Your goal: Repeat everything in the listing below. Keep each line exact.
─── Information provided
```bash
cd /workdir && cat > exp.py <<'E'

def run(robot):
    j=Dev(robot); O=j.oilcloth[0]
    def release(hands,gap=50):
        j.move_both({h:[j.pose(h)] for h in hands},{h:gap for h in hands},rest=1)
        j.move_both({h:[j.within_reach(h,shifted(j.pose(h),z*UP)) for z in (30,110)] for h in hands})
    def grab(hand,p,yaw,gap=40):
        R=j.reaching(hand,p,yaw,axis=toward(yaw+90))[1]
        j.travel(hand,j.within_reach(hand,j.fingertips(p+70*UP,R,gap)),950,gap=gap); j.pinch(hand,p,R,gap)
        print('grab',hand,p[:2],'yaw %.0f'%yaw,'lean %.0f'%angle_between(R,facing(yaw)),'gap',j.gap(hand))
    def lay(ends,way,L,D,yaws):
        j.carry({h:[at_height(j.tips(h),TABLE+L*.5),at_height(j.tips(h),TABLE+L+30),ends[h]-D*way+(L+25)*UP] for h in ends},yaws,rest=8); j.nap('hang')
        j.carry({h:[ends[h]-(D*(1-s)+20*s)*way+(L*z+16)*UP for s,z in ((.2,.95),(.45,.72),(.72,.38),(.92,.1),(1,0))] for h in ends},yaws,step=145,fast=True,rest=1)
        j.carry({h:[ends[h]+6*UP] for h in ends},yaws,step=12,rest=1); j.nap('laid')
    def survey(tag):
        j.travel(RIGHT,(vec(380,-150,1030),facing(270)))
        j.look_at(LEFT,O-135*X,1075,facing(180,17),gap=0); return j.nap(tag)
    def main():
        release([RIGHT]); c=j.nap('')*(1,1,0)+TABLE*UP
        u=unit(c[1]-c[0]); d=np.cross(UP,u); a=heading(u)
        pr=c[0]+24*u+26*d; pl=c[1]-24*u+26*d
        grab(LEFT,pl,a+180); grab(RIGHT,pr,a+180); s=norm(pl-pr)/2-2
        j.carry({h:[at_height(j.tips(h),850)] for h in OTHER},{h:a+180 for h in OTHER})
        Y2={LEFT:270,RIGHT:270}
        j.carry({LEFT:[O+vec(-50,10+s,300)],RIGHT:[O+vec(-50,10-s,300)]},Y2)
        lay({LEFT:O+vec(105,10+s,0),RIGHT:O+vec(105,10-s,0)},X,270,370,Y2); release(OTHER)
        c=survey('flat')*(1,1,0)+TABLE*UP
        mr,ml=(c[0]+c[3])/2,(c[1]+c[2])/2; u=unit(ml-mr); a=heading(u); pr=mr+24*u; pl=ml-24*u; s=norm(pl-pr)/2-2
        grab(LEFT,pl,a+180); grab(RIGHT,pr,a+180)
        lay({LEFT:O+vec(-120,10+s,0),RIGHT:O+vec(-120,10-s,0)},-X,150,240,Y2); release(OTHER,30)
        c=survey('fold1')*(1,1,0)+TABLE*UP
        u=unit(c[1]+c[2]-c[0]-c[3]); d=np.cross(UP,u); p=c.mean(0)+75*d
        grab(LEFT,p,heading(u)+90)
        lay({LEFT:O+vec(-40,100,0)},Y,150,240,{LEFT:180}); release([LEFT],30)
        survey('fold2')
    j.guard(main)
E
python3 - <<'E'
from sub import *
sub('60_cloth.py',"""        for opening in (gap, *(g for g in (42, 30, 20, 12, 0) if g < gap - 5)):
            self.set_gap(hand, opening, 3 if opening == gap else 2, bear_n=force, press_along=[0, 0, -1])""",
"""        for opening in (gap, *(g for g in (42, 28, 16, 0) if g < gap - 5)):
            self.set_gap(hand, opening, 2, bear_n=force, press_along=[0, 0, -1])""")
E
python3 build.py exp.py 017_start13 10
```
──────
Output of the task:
```bash
cd /workdir && cat > exp.py <<'E'

def run(robot):
    j=Dev(robot); O=j.oilcloth[0]
    def release(hands,gap=50):
        j.move_both({h:[j.pose(h)] for h in hands},{h:gap for h in hands},rest=1)
        j.move_both({h:[j.within_reach(h,shifted(j.pose(h),z*UP)) for z in (30,110)] for h in hands})
    def grab(hand,p,yaw,gap=40):
        R=j.reaching(hand,p,yaw,axis=toward(yaw+90))[1]
        j.travel(hand,j.within_reach(hand,j.fingertips(p+70*UP,R,gap)),950,gap=gap); j.pinch(hand,p,R,gap)
        print('grab',hand,p[:2],'yaw %.0f'%yaw,'lean %.0f'%angle_between(R,facing(yaw)),'gap',j.gap(hand))
    def lay(ends,way,L,D,yaws):
        j.carry({h:[at_height(j.tips(h),TABLE+L*.5),at_height(j.tips(h),TABLE+L+30),ends[h]-D*way+(L+25)*UP] for h in ends},yaws,rest=8); j.nap('hang')
        j.carry({h:[ends[h]-(D*(1-s)+20*s)*way+(L*z+16)*UP for s,z in ((.2,.95),(.45,.72),(.72,.38),(.92,.1),(1,0))] for h in ends},yaws,step=145,fast=True,rest=1)
        j.carry({h:[ends[h]+6*UP] for h in ends},yaws,step=12,rest=1); j.nap('laid')
    def survey(tag):
        j.travel(RIGHT,(vec(380,-150,1030),facing(270)))
        j.look_at(LEFT,O-135*X,1075,facing(180,17),gap=0); return j.nap(tag)
    def main():
        release([RIGHT]); c=j.nap('')*(1,1,0)+TABLE*UP
        u=unit(c[1]-c[0]); d=np.cross(UP,u); a=heading(u)
        pr=c[0]+24*u+26*d; pl=c[1]-24*u+26*d
        grab(LEFT,pl,a+180); grab(RIGHT,pr,a+180); s=norm(pl-pr)/2-2
        j.carry({h:[at_height(j.tips(h),850)] for h in OTHER},{h:a+180 for h in OTHER})
        Y2={LEFT:270,RIGHT:270}
        j.carry({LEFT:[O+vec(-50,10+s,300)],RIGHT:[O+vec(-50,10-s,300)]},Y2)
        lay({LEFT:O+vec(105,10+s,0),RIGHT:O+vec(105,10-s,0)},X,270,370,Y2); release(OTHER)
        c=survey('flat')*(1,1,0)+TABLE*UP
        mr,ml=(c[0]+c[3])/2,(c[1]+c[2])/2; u=unit(ml-mr); a=heading(u); pr=mr+24*u; pl=ml-24*u; s=norm(pl-pr)/2-2
        grab(LEFT,pl,a+180); grab(RIGHT,pr,a+180)
        lay({LEFT:O+vec(-120,10+s,0),RIGHT:O+vec(-120,10-s,0)},-X,150,240,Y2); release(OTHER,30)
        c=survey('fold1')*(1,1,0)+TABLE*UP
        u=unit(c[1]+c[2]-c[0]-c[3]); d=np.cross(UP,u); p=c.mean(0)+75*d
        grab(LEFT,p,heading(u)+90)
        lay({LEFT:O+vec(-40,100,0)},Y,150,240,{LEFT:180}); release([LEFT],30)
        survey('fold2')
    j.guard(main)
E
python3 - <<'E'
from sub import *
sub('60_cloth.py',"""        for opening in (gap, *(g for g in (42, 30, 20, 12, 0) if g < gap - 5)):
            self.set_gap(hand, opening, 3 if opening == gap else 2, bear_n=force, press_along=[0, 0, -1])""",
"""        for opening in (gap, *(g for g in (42, 28, 16, 0) if g < gap - 5)):
            self.set_gap(hand, opening, 2, bear_n=force, press_along=[0, 0, -1])""")
E
python3 build.py exp.py 017_start13 10
```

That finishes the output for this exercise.